Lisa Macdonald became active in socialist politics in the early 1980s, principally through the feminist movement in Canberra where she helped establish in the Canberra Rape Crisis Centre and women's shelter. Lisa's commitment to women's liberation led her to activity in solidarity with the revolutions in Nicaragua and Cuba, in which women played a leading role. She joined the Democratic Socialist Party in 1982, was a journalist and editor of Green Left Weekly for five years, and is currently a Sydney district organiser for the DSP.
Lisa, who lives in Auburn, is a founding member of the Free the Refugees Campaign group in Sydney's western suburbs and has been centrally involved in organising many local, city-wide and national rallies and public meetings around refugee rights.
She is a member of Sydney's Western Suburbs branch of Socialist Alliance and was its candidate for the federal seat of Reid in 2001.
John Morris is a secondary school teacher and a member of the Marrickville branch of Socialist Alliance.
He is a member of the Central Council of the NSW Teachers Federation and is the media officer for the Canterbury-Bankstown branch of the union.
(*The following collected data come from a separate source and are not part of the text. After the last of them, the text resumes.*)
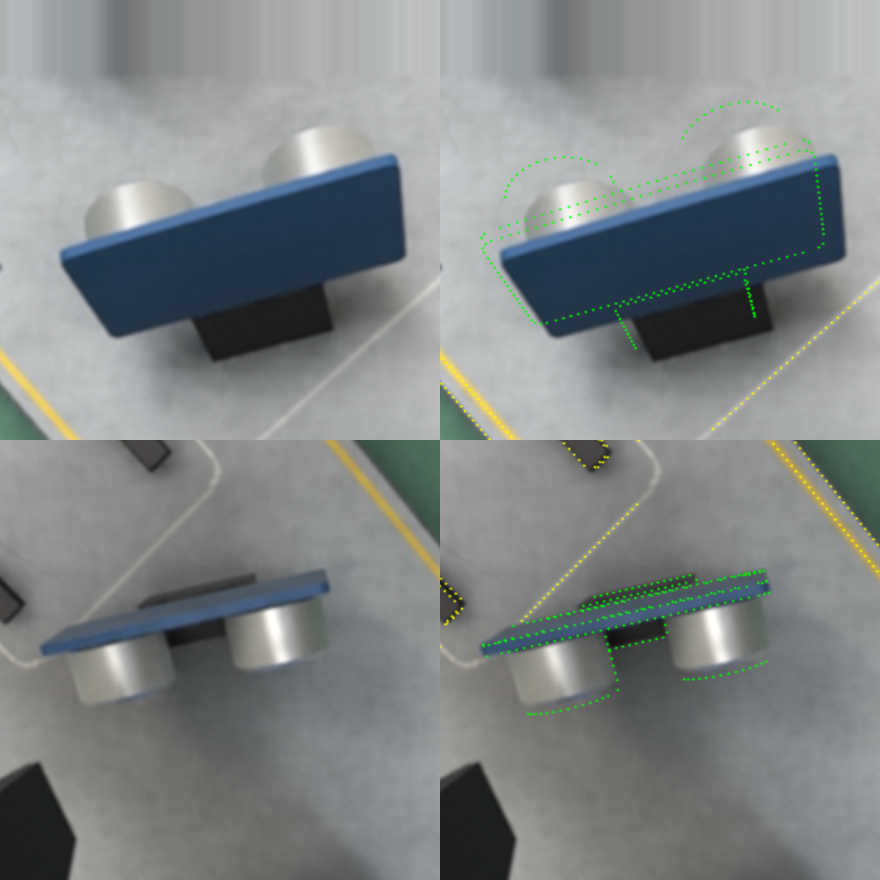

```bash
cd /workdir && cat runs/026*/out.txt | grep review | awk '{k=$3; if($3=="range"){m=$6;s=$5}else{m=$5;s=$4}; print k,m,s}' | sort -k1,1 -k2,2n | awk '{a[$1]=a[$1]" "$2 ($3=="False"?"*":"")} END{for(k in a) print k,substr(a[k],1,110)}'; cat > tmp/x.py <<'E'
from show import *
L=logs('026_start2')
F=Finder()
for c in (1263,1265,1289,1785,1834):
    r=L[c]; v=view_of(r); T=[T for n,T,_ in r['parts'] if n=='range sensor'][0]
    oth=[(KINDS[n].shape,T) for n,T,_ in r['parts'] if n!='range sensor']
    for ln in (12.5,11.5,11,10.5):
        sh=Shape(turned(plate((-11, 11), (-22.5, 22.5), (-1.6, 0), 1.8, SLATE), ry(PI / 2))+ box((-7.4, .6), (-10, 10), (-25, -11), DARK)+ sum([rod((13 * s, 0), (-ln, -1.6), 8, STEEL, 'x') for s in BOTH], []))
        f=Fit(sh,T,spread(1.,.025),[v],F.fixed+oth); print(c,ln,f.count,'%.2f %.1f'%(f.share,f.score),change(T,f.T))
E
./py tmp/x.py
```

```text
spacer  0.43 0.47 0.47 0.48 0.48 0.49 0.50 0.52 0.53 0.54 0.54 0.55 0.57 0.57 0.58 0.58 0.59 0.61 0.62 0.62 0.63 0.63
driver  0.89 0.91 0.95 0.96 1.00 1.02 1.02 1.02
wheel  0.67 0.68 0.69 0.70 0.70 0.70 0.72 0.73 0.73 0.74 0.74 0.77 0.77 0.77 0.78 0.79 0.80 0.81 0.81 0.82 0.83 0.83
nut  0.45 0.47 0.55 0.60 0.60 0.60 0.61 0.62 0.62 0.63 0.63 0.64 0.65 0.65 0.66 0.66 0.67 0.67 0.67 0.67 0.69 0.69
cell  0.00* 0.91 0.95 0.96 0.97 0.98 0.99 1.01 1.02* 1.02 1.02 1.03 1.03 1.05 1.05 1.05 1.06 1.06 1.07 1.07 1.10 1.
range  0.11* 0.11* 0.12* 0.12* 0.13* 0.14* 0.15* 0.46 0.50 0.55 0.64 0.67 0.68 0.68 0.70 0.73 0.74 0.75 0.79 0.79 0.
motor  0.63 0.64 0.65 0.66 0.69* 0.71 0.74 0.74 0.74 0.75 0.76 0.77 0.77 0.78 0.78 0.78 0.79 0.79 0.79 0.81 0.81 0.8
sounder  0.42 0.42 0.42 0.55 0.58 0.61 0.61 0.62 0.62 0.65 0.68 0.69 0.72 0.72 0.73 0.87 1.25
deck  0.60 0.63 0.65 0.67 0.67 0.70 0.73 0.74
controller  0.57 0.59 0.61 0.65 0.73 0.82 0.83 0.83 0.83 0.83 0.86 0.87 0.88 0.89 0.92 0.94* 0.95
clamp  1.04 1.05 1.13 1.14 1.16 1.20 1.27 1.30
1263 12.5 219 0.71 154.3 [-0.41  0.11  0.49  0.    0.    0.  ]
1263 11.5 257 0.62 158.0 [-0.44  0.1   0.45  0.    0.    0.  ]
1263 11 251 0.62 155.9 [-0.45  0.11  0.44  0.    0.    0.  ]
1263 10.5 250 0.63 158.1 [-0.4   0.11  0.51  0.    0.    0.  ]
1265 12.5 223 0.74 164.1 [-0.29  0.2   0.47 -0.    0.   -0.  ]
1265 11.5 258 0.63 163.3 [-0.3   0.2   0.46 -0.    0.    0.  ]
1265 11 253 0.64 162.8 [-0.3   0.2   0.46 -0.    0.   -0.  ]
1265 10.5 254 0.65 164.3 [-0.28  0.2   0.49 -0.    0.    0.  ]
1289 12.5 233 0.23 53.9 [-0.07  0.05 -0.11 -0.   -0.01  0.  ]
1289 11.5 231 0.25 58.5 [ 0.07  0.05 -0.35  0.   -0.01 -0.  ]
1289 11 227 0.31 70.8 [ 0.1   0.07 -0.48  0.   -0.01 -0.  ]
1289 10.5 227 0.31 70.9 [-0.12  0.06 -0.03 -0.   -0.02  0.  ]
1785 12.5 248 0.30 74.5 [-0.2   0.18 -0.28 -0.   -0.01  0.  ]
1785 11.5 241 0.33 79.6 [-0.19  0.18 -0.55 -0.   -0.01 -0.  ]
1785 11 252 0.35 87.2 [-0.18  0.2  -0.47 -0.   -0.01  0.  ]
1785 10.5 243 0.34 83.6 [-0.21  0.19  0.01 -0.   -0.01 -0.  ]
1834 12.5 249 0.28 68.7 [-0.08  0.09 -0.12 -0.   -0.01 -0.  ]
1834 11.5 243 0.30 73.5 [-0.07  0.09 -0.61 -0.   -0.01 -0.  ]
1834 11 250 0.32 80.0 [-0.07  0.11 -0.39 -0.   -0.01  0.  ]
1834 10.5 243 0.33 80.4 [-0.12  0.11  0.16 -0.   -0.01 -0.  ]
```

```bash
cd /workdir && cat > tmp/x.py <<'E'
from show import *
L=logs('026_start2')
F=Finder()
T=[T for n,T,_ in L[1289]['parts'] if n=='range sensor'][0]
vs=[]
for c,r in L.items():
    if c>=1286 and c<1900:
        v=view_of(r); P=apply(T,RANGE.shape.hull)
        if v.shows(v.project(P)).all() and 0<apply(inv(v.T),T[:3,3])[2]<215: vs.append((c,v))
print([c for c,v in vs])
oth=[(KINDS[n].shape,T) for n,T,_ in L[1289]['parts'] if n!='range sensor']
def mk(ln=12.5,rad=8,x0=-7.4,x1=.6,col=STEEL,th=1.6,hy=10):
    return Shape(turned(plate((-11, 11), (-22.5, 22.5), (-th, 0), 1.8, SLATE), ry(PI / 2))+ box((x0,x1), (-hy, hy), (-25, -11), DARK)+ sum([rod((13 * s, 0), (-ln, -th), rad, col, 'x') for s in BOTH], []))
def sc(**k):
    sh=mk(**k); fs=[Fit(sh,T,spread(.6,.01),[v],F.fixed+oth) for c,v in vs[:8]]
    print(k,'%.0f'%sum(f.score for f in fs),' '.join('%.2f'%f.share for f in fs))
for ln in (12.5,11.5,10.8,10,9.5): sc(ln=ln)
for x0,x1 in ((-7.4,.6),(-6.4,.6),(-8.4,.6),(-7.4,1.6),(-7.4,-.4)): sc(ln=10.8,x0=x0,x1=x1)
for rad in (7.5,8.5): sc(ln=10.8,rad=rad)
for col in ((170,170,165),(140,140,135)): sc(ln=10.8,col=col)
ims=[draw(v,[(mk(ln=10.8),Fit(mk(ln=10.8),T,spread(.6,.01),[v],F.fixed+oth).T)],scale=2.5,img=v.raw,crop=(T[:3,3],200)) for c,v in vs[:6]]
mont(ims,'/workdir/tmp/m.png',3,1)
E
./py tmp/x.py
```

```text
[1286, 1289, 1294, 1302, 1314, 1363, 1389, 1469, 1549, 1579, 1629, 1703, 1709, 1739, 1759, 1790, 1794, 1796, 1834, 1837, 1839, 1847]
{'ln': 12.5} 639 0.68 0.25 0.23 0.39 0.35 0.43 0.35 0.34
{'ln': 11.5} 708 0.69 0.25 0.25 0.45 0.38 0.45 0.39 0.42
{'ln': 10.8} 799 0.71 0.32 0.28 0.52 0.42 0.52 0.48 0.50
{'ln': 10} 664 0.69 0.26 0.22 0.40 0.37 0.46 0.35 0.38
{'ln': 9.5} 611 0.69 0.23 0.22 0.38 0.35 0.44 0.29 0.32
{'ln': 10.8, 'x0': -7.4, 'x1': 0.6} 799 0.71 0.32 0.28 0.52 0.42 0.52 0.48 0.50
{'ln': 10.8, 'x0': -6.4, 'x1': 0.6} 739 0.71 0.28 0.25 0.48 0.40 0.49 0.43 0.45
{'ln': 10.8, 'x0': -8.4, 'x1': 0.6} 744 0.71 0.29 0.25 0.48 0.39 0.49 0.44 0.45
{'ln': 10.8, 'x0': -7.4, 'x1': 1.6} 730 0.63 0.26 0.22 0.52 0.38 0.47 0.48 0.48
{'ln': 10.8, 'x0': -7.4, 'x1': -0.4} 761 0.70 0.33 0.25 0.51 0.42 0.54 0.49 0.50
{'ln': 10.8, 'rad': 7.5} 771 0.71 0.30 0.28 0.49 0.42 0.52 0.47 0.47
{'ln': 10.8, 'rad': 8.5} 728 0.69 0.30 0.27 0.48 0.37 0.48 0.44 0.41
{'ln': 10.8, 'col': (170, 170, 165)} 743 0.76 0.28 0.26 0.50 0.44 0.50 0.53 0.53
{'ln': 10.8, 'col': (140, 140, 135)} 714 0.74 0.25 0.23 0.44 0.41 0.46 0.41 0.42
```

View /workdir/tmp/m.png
John was actively involved in the local campaigns to save public schools in Sydney from closure.
Raul Bassi was born in Argentina in 1946. He emigrated to Australia in 1983 and became an Australian citizen in 1991. From his first significant political demonstration, against the US invasion of Santo Domingo in 1965, he embraced socialism, anti-imperialism and the struggle for working-class and human rights.
Raul was a student leader during the 1966-69 Argentinian dictatorship. Afterwards he became a union organiser in Cordoba, helping to organise demonstrations that ended with the military government's defeat in 1973. That year he became a member of the Socialist Workers Party and a candidate for the Worker Front in Argentina in the first democratic elections after the coup.
Raul was active against the Vietnam War, the Pinochet coup in Chile and the Uruguay dictatorship. From 1976 to 1982, the tragic period in Argentina known as the "Dirty War", Raul was active in the trade union front fighting for democracy and human rights against "desparecidos" who killed daily. After 1994, he fought against the reactionary Peronist government.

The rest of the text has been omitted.